Nieuws

14 mei 2025

Een nieuw narratief: van hulp naar investering

Interview

portrait of joseph nganga

Joseph Nganga is speciaal gezant van Mission 300, een initiatief van de Wereldbank en de Afrikaanse Ontwikkelingsbank dat tot doel heeft om tegen 2030 zo’n 300 miljoen mensen in Sub-Saharaans Afrika toegang te bieden tot elektriciteit.

 

Hij is de vorige ondervoorzitter voor Afrika van de Global Energy Alliance for People and Planet, een sleutelfiguur in de energie- en klimaatsector in Afrika. Hij was CEO van de allereerste Afrikaanse klimaattop in 2023. Nganga is een overtuigd pleitbezorger voor duurzame investeringen met het oog op een klimaatpositieve ontwikkeling in Afrika. In het volgend interview heeft hij het over de groeiende trend naar investeringen op lange termijn, over het belang van klimaatfinanciering en hoe partnerschappen, zoals die met België, het potentieel van Afrika kunnen ontgrendelen in energie, infrastructuur en groene industrialisatie.

 

Ontwikkelingshulp wordt wereldwijd meer en meer ter discussie gesteld. Wat is daar volgens u de reden voor?

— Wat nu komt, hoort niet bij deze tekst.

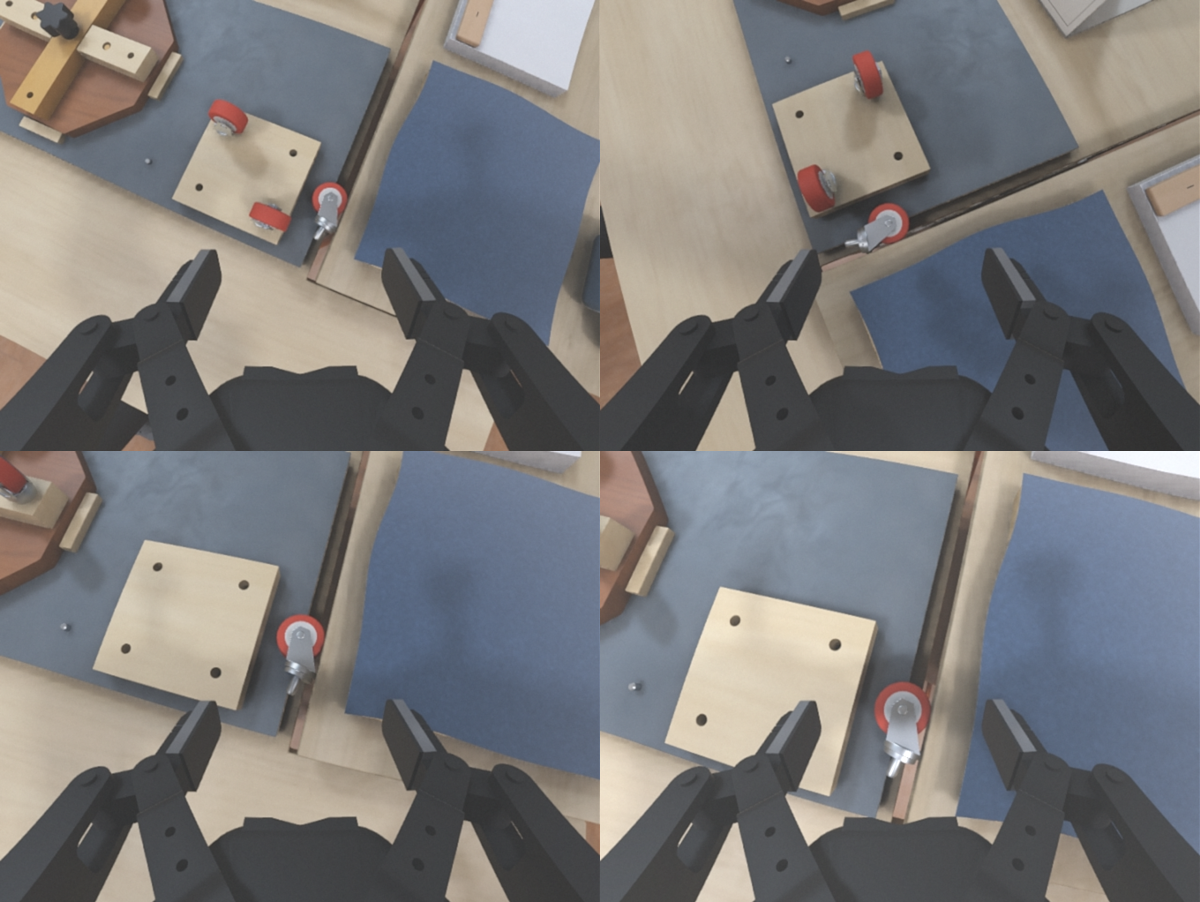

Deze golf van veranderingen valt te verklaren door verschillende factoren. Veel overheden die internationale ontwikkeling financieren, worden geconfronteerd met enorme druk op hun begroting. Dan zijn er twee opties: ofwel verhoog je de belastingen – vaak niet aangewezen vanuit politiek standpunt – of je vermindert de uitgaven – waarbij op zoek wordt gegaan naar elementen waar het minst weerstand tegen is, zoals hulp aan het buitenland.

Bovendien groeit het gevoel van donormoeheid. Er wordt al vele jaren hulp verleend, en mensen beginnen zich af te vragen wanneer de ontvangers zelf in hun noden zullen kunnen voorzien. Ten slotte is er ook de mondiale politieke context waarin staten steeds meer naar zichzelf kijken en ontwikkelingshulp minder aantrekkelijk wordt.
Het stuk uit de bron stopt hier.